Category: Iraq and Afghanistan Veterans of America

  • Supporting the troops, IAVA style!

    Those of us who served overseas during Operation Enduring Freedom and/or Operation Iraqi Freedom come from all across the political and socio-economic spectrum. But, if there is one thing that binds all of us, besides our service in GWOT, it is certainly our ability and desire to plunk down $250 for an evening of cocktails to be enjoyed with noted Veterans advocates from Hollywood.
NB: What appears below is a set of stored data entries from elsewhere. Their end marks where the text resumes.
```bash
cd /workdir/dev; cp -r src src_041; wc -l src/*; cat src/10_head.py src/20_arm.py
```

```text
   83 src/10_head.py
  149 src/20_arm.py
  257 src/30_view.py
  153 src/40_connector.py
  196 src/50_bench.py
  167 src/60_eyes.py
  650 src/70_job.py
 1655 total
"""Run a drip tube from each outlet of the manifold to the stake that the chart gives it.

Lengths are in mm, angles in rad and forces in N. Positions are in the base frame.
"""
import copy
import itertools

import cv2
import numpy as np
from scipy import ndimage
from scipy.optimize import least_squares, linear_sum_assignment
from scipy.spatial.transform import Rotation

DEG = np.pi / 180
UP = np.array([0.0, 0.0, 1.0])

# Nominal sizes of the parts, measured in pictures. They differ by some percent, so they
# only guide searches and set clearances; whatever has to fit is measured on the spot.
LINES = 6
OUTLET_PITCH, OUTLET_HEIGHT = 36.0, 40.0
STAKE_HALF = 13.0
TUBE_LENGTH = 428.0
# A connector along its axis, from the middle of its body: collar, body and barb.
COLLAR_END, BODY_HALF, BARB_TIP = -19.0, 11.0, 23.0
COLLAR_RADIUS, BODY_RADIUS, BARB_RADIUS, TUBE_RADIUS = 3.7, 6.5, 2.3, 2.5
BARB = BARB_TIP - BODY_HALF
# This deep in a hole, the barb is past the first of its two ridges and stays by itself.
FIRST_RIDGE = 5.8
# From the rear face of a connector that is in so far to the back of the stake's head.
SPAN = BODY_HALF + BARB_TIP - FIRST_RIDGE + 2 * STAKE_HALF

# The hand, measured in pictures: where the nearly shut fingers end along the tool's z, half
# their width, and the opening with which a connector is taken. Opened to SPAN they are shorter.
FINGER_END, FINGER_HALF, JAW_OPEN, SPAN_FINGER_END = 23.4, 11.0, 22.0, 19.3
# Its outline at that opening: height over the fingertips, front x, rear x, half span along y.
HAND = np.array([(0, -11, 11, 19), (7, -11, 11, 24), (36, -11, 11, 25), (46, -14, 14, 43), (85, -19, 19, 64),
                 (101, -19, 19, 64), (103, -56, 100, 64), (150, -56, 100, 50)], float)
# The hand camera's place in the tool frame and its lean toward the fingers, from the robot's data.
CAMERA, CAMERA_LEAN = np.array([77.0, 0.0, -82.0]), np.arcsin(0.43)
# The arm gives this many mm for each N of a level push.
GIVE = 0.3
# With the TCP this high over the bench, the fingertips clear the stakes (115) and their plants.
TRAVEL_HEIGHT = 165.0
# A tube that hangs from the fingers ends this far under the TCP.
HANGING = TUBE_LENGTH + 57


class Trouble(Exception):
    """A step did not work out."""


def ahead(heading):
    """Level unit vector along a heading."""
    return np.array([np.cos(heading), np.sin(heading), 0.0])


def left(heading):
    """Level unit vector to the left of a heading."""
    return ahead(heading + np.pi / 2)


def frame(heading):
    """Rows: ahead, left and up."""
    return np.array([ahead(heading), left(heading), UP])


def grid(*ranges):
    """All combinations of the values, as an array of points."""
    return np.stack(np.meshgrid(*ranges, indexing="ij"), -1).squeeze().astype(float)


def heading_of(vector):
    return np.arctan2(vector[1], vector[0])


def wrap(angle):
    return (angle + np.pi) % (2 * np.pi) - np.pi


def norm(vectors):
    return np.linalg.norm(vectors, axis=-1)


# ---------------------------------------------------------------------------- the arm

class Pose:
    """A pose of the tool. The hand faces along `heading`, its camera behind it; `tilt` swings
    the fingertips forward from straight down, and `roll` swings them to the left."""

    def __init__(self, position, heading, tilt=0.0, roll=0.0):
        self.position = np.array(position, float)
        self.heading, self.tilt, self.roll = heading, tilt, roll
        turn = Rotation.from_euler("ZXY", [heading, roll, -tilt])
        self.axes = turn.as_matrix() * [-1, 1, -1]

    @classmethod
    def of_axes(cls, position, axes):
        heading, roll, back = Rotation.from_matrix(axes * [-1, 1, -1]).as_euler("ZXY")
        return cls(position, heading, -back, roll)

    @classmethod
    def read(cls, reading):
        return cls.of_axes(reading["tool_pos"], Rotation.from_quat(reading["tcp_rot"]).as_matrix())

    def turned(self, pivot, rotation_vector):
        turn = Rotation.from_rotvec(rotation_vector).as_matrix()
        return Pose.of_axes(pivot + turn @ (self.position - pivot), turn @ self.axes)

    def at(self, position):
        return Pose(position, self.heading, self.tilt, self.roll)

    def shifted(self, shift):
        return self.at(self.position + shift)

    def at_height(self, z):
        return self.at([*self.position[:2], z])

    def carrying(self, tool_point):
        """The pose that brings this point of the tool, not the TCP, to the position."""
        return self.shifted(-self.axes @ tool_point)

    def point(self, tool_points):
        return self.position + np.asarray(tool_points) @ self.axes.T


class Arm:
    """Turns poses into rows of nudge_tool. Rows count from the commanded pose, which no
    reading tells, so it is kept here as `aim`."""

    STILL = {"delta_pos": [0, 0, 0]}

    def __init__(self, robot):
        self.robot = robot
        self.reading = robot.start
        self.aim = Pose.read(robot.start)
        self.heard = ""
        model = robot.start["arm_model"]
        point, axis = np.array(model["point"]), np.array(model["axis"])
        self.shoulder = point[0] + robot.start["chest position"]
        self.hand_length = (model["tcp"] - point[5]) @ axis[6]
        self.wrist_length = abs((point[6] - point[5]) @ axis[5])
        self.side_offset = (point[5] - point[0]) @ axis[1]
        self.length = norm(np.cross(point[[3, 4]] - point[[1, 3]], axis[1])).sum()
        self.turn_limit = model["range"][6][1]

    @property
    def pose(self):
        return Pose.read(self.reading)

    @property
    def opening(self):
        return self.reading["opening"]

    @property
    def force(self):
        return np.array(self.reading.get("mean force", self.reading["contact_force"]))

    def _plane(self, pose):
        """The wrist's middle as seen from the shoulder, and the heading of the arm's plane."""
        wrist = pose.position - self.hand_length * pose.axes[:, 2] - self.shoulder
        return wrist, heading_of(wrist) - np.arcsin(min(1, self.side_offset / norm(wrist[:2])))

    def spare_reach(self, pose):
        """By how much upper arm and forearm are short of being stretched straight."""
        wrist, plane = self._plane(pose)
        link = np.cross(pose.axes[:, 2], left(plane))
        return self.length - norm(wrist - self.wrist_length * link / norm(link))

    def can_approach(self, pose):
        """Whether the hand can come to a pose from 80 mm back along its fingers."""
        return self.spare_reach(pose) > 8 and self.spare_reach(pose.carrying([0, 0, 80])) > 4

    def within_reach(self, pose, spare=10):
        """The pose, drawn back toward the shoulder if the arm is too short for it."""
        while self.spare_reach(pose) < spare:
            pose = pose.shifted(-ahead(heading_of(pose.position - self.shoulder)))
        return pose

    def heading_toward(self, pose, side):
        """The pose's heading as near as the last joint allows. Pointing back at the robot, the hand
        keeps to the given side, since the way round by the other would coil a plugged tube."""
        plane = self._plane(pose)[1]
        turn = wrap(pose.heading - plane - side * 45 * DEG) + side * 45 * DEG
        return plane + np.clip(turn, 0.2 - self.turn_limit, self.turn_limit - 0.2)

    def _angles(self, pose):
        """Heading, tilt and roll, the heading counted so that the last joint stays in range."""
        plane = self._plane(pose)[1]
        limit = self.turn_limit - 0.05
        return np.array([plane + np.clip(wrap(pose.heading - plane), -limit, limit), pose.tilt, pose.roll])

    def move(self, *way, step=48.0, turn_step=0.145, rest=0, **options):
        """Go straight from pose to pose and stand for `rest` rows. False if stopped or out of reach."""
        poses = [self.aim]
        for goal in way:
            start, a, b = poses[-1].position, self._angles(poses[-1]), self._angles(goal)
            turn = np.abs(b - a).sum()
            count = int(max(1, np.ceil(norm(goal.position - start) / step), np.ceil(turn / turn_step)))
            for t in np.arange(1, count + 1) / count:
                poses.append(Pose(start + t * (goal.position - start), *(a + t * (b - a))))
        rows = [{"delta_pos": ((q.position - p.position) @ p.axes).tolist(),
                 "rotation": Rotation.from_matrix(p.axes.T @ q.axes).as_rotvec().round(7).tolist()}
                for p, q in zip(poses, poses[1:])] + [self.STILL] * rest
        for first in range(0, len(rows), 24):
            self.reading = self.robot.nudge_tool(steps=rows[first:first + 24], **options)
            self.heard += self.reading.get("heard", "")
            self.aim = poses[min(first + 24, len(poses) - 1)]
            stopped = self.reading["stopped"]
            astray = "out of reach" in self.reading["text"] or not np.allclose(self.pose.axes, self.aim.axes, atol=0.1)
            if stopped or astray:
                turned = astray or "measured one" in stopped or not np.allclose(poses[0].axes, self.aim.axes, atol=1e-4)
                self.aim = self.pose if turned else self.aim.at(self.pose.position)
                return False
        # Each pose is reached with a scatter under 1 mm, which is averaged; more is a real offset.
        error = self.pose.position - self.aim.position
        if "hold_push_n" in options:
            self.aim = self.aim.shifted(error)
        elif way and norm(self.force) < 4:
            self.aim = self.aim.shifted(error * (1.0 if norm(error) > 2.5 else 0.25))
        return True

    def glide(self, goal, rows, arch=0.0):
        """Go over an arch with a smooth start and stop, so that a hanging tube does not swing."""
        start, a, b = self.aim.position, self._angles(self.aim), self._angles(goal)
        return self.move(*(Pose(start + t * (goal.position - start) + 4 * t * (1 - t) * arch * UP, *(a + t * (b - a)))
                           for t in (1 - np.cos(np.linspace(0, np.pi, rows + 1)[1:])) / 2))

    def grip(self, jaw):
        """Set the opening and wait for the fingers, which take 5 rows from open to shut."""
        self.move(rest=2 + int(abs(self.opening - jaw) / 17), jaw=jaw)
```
    IAVA’s West Coast Heroes Celebration
    This spring, please join us in honoring the nation’s newest generation of heroes and celebrating the successes of Iraq and Afghanistan Veterans of America (IAVA). IAVA is holding the first annual West Coast Heroes Celebration on Thursday, April 30th, 2009. The cocktail reception will be held at the offices of Creative Artists Agency (2000 Avenue of the Stars) in Los Angeles, California from 7-9:00PM.

    We are excited to have Cameron Diaz, Nick Styne, and Norman Lear co-host this special evening.

    Ticket $250
    Sponsor $5,000
    Patron $10,000
    Benefactor $25,000
    Premiere Sponsor $50,000

    I mean, who among us could ever forget Ms. Diaz’s standing up for the veterans during the 2004 election when she said:

    Women have so much to lose. I mean, we could lose the right to our bodies. We could lo–if you think that rape should be legal, then don’t vote. But if you think that you have a right to your body, and you have a right to say what happens to you and fight off that danger of losing that, then you should vote.

    Well, that really had nothing to do with veterans actually, but I am sure she is spectacular on her caring.

    Since I didn’t know who Nick Styne was, I looked it up:

    High-powered motion picture talent agent Nick Styne is leaving International Creative Management after more than ten years. He’ll be joining the Creative Artists Agency and is reportedly taking major clients like Cameron Diaz, Luke Wilson, Selma Blair supermodel Heidi Klum with him.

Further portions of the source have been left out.